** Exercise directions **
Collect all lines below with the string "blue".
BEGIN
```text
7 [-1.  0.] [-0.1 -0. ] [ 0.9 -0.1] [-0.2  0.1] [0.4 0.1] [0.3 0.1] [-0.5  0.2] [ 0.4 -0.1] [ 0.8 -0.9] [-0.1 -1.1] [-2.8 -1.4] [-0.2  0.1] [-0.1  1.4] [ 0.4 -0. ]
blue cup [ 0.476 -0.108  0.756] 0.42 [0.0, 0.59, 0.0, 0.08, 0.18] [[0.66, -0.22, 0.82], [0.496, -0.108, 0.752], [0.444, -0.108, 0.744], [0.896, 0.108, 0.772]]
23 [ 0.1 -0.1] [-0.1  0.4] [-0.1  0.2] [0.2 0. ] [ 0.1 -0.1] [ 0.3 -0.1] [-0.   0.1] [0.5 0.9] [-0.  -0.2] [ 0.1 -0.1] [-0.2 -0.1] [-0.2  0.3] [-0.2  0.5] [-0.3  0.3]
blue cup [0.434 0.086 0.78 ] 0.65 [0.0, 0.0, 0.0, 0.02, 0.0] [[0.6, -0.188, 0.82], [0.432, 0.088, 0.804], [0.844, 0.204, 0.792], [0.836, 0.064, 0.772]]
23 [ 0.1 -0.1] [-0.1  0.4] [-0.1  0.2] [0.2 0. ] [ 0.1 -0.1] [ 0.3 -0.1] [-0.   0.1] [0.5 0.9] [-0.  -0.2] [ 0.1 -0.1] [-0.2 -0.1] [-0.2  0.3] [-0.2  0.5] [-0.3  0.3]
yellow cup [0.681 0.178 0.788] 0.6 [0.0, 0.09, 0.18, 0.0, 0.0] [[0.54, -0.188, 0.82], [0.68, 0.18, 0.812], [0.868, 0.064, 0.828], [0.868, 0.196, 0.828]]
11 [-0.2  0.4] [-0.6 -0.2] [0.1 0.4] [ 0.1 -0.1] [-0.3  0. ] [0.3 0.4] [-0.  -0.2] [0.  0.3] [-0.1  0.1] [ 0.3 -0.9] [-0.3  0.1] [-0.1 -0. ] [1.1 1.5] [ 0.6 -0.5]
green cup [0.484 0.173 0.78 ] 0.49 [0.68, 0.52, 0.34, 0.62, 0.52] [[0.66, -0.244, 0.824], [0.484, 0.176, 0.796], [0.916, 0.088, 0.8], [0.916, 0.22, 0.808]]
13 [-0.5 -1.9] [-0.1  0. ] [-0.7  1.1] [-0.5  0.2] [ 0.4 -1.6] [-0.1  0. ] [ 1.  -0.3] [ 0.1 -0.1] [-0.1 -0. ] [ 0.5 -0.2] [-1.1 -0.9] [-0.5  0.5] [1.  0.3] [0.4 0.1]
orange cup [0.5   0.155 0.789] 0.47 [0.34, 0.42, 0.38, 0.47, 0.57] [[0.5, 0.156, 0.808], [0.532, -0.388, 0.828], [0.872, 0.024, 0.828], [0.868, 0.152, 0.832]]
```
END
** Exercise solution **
blue cup [ 0.476 -0.108  0.756] 0.42 [0.0, 0.59, 0.0, 0.08, 0.18] [[0.66, -0.22, 0.82], [0.496, -0.108, 0.752], [0.444, -0.108, 0.744], [0.896, 0.108, 0.772]]
blue cup [0.434 0.086 0.78 ] 0.65 [0.0, 0.0, 0.0, 0.02, 0.0] [[0.6, -0.188, 0.82], [0.432, 0.088, 0.804], [0.844, 0.204, 0.792], [0.836, 0.064, 0.772]]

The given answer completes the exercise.